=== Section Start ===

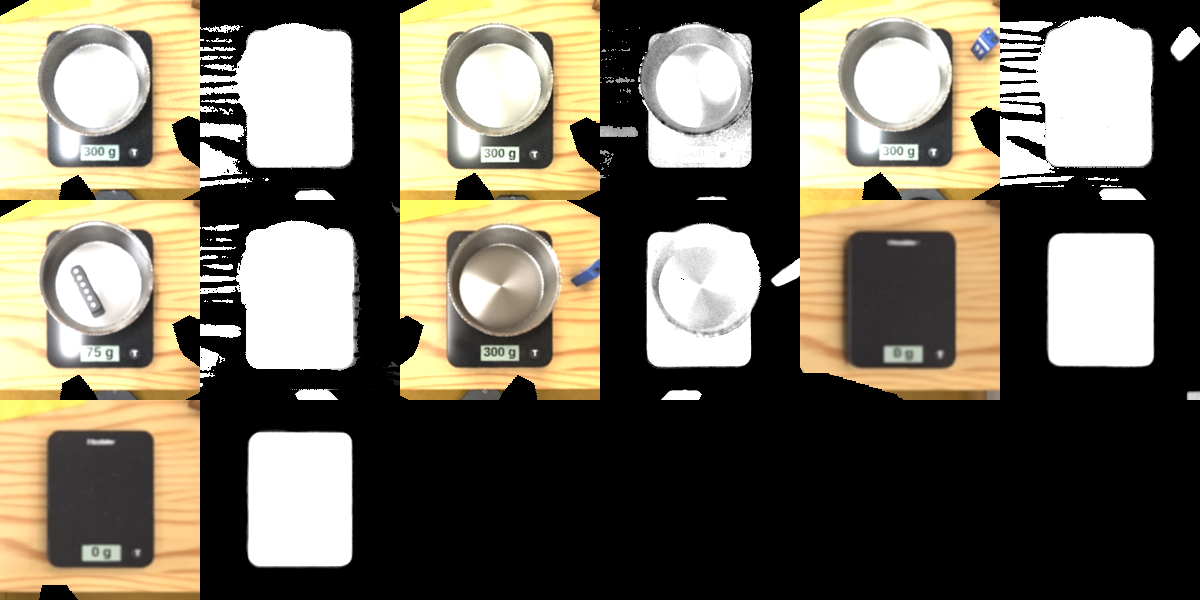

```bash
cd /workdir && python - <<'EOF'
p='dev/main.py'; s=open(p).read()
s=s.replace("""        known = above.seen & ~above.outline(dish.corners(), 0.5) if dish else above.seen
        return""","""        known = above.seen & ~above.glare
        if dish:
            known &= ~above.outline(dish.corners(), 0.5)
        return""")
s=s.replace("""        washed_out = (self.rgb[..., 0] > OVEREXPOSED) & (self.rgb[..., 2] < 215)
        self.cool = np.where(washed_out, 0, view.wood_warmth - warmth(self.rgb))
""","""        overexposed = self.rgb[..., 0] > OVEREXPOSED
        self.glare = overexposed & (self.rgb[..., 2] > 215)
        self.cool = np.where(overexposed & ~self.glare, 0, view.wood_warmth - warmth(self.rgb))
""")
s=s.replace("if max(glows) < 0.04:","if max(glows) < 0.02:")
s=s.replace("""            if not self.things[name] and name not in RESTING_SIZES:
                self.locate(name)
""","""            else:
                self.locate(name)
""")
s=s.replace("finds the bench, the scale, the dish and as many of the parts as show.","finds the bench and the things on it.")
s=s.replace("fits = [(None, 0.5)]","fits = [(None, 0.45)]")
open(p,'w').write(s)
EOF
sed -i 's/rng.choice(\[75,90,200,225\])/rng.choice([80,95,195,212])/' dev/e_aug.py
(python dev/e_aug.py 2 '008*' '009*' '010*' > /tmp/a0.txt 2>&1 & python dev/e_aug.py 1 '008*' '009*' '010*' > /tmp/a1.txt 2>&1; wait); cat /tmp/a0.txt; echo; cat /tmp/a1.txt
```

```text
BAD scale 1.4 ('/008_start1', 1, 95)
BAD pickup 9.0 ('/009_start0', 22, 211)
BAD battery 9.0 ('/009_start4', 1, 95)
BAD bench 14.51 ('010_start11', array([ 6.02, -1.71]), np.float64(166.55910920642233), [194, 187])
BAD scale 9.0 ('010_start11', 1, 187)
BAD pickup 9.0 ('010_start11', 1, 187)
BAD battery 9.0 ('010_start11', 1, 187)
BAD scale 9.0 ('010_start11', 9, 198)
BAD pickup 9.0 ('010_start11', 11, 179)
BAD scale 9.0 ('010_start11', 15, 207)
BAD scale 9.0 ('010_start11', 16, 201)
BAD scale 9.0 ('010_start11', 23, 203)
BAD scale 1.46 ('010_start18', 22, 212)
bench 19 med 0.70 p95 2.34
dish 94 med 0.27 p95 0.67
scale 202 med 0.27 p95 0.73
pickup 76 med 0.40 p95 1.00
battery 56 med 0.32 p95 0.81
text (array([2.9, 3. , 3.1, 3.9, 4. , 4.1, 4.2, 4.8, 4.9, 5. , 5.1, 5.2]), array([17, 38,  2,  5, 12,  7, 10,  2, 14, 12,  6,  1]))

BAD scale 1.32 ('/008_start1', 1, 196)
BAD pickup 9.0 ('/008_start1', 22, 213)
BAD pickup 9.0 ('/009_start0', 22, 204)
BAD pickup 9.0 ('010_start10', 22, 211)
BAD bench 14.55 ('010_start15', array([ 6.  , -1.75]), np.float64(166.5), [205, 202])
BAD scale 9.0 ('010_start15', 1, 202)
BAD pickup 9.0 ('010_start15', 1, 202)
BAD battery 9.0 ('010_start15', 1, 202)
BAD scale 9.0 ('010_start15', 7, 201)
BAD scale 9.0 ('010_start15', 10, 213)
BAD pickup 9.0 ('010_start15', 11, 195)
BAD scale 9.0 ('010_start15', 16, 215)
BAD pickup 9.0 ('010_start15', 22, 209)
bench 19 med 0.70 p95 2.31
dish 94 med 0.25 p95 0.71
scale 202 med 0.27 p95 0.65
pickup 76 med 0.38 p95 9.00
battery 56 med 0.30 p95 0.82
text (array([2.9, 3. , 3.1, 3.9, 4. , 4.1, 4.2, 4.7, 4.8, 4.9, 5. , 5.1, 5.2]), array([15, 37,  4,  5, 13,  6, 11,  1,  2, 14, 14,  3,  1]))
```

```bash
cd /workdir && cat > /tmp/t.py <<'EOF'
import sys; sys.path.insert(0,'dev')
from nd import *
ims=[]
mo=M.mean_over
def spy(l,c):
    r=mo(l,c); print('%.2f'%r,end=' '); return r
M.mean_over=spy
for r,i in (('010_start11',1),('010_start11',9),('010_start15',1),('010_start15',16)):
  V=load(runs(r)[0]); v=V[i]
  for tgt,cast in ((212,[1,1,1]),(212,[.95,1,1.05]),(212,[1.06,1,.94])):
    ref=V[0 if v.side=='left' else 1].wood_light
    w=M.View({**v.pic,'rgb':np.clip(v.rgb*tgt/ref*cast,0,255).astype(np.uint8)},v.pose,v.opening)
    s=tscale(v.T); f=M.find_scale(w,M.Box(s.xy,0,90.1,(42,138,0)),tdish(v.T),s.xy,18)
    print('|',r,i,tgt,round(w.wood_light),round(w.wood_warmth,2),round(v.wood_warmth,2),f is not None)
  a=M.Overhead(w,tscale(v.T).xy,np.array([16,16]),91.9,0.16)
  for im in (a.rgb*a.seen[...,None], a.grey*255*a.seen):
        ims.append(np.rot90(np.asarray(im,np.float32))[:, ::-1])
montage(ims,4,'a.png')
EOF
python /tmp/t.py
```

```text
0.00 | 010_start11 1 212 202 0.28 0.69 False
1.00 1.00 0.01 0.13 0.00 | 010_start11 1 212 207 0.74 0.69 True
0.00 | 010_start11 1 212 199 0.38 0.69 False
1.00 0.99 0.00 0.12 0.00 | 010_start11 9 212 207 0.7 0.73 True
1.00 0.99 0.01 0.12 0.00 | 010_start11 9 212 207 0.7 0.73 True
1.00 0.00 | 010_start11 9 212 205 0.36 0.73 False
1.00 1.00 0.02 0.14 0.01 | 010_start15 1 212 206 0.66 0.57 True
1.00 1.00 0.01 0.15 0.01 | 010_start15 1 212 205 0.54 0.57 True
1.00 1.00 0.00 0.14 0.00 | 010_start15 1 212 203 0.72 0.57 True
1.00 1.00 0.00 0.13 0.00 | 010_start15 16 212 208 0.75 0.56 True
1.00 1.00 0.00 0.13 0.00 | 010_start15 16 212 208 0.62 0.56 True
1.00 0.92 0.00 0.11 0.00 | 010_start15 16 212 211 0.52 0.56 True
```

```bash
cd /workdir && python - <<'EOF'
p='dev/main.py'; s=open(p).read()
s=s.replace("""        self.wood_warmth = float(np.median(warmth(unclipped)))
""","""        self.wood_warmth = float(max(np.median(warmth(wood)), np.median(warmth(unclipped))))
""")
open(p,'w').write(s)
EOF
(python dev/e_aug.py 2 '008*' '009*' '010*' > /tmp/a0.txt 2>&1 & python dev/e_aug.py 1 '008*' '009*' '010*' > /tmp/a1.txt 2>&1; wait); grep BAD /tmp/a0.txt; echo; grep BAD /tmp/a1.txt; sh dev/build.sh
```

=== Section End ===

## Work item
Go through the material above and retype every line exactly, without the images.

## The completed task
```bash
cd /workdir && python - <<'EOF'
p='dev/main.py'; s=open(p).read()
s=s.replace("""        known = above.seen & ~above.outline(dish.corners(), 0.5) if dish else above.seen
        return""","""        known = above.seen & ~above.glare
        if dish:
            known &= ~above.outline(dish.corners(), 0.5)
        return""")
s=s.replace("""        washed_out = (self.rgb[..., 0] > OVEREXPOSED) & (self.rgb[..., 2] < 215)
        self.cool = np.where(washed_out, 0, view.wood_warmth - warmth(self.rgb))
""","""        overexposed = self.rgb[..., 0] > OVEREXPOSED
        self.glare = overexposed & (self.rgb[..., 2] > 215)
        self.cool = np.where(overexposed & ~self.glare, 0, view.wood_warmth - warmth(self.rgb))
""")
s=s.replace("if max(glows) < 0.04:","if max(glows) < 0.02:")
s=s.replace("""            if not self.things[name] and name not in RESTING_SIZES:
                self.locate(name)
""","""            else:
                self.locate(name)
""")
s=s.replace("finds the bench, the scale, the dish and as many of the parts as show.","finds the bench and the things on it.")
s=s.replace("fits = [(None, 0.5)]","fits = [(None, 0.45)]")
open(p,'w').write(s)
EOF
sed -i 's/rng.choice(\[75,90,200,225\])/rng.choice([80,95,195,212])/' dev/e_aug.py
(python dev/e_aug.py 2 '008*' '009*' '010*' > /tmp/a0.txt 2>&1 & python dev/e_aug.py 1 '008*' '009*' '010*' > /tmp/a1.txt 2>&1; wait); cat /tmp/a0.txt; echo; cat /tmp/a1.txt
```

```text
BAD scale 1.4 ('/008_start1', 1, 95)
BAD pickup 9.0 ('/009_start0', 22, 211)
BAD battery 9.0 ('/009_start4', 1, 95)
BAD bench 14.51 ('010_start11', array([ 6.02, -1.71]), np.float64(166.55910920642233), [194, 187])
BAD scale 9.0 ('010_start11', 1, 187)
BAD pickup 9.0 ('010_start11', 1, 187)
BAD battery 9.0 ('010_start11', 1, 187)
BAD scale 9.0 ('010_start11', 9, 198)
BAD pickup 9.0 ('010_start11', 11, 179)
BAD scale 9.0 ('010_start11', 15, 207)
BAD scale 9.0 ('010_start11', 16, 201)
BAD scale 9.0 ('010_start11', 23, 203)
BAD scale 1.46 ('010_start18', 22, 212)
bench 19 med 0.70 p95 2.34
dish 94 med 0.27 p95 0.67
scale 202 med 0.27 p95 0.73
pickup 76 med 0.40 p95 1.00
battery 56 med 0.32 p95 0.81
text (array([2.9, 3. , 3.1, 3.9, 4. , 4.1, 4.2, 4.8, 4.9, 5. , 5.1, 5.2]), array([17, 38,  2,  5, 12,  7, 10,  2, 14, 12,  6,  1]))

BAD scale 1.32 ('/008_start1', 1, 196)
BAD pickup 9.0 ('/008_start1', 22, 213)
BAD pickup 9.0 ('/009_start0', 22, 204)
BAD pickup 9.0 ('010_start10', 22, 211)
BAD bench 14.55 ('010_start15', array([ 6.  , -1.75]), np.float64(166.5), [205, 202])
BAD scale 9.0 ('010_start15', 1, 202)
BAD pickup 9.0 ('010_start15', 1, 202)
BAD battery 9.0 ('010_start15', 1, 202)
BAD scale 9.0 ('010_start15', 7, 201)
BAD scale 9.0 ('010_start15', 10, 213)
BAD pickup 9.0 ('010_start15', 11, 195)
BAD scale 9.0 ('010_start15', 16, 215)
BAD pickup 9.0 ('010_start15', 22, 209)
bench 19 med 0.70 p95 2.31
dish 94 med 0.25 p95 0.71
scale 202 med 0.27 p95 0.65
pickup 76 med 0.38 p95 9.00
battery 56 med 0.30 p95 0.82
text (array([2.9, 3. , 3.1, 3.9, 4. , 4.1, 4.2, 4.7, 4.8, 4.9, 5. , 5.1, 5.2]), array([15, 37,  4,  5, 13,  6, 11,  1,  2, 14, 14,  3,  1]))
```

```bash
cd /workdir && cat > /tmp/t.py <<'EOF'
import sys; sys.path.insert(0,'dev')
from nd import *
ims=[]
mo=M.mean_over
def spy(l,c):
    r=mo(l,c); print('%.2f'%r,end=' '); return r
M.mean_over=spy
for r,i in (('010_start11',1),('010_start11',9),('010_start15',1),('010_start15',16)):
  V=load(runs(r)[0]); v=V[i]
  for tgt,cast in ((212,[1,1,1]),(212,[.95,1,1.05]),(212,[1.06,1,.94])):
    ref=V[0 if v.side=='left' else 1].wood_light
    w=M.View({**v.pic,'rgb':np.clip(v.rgb*tgt/ref*cast,0,255).astype(np.uint8)},v.pose,v.opening)
    s=tscale(v.T); f=M.find_scale(w,M.Box(s.xy,0,90.1,(42,138,0)),tdish(v.T),s.xy,18)
    print('|',r,i,tgt,round(w.wood_light),round(w.wood_warmth,2),round(v.wood_warmth,2),f is not None)
  a=M.Overhead(w,tscale(v.T).xy,np.array([16,16]),91.9,0.16)
  for im in (a.rgb*a.seen[...,None], a.grey*255*a.seen):
        ims.append(np.rot90(np.asarray(im,np.float32))[:, ::-1])
montage(ims,4,'a.png')
EOF
python /tmp/t.py
```

```text
0.00 | 010_start11 1 212 202 0.28 0.69 False
1.00 1.00 0.01 0.13 0.00 | 010_start11 1 212 207 0.74 0.69 True
0.00 | 010_start11 1 212 199 0.38 0.69 False
1.00 0.99 0.00 0.12 0.00 | 010_start11 9 212 207 0.7 0.73 True
1.00 0.99 0.01 0.12 0.00 | 010_start11 9 212 207 0.7 0.73 True
1.00 0.00 | 010_start11 9 212 205 0.36 0.73 False
1.00 1.00 0.02 0.14 0.01 | 010_start15 1 212 206 0.66 0.57 True
1.00 1.00 0.01 0.15 0.01 | 010_start15 1 212 205 0.54 0.57 True
1.00 1.00 0.00 0.14 0.00 | 010_start15 1 212 203 0.72 0.57 True
1.00 1.00 0.00 0.13 0.00 | 010_start15 16 212 208 0.75 0.56 True
1.00 1.00 0.00 0.13 0.00 | 010_start15 16 212 208 0.62 0.56 True
1.00 0.92 0.00 0.11 0.00 | 010_start15 16 212 211 0.52 0.56 True
```

```bash
cd /workdir && python - <<'EOF'
p='dev/main.py'; s=open(p).read()
s=s.replace("""        self.wood_warmth = float(np.median(warmth(unclipped)))
""","""        self.wood_warmth = float(max(np.median(warmth(wood)), np.median(warmth(unclipped))))
""")
open(p,'w').write(s)
EOF
(python dev/e_aug.py 2 '008*' '009*' '010*' > /tmp/a0.txt 2>&1 & python dev/e_aug.py 1 '008*' '009*' '010*' > /tmp/a1.txt 2>&1; wait); grep BAD /tmp/a0.txt; echo; grep BAD /tmp/a1.txt; sh dev/build.sh
```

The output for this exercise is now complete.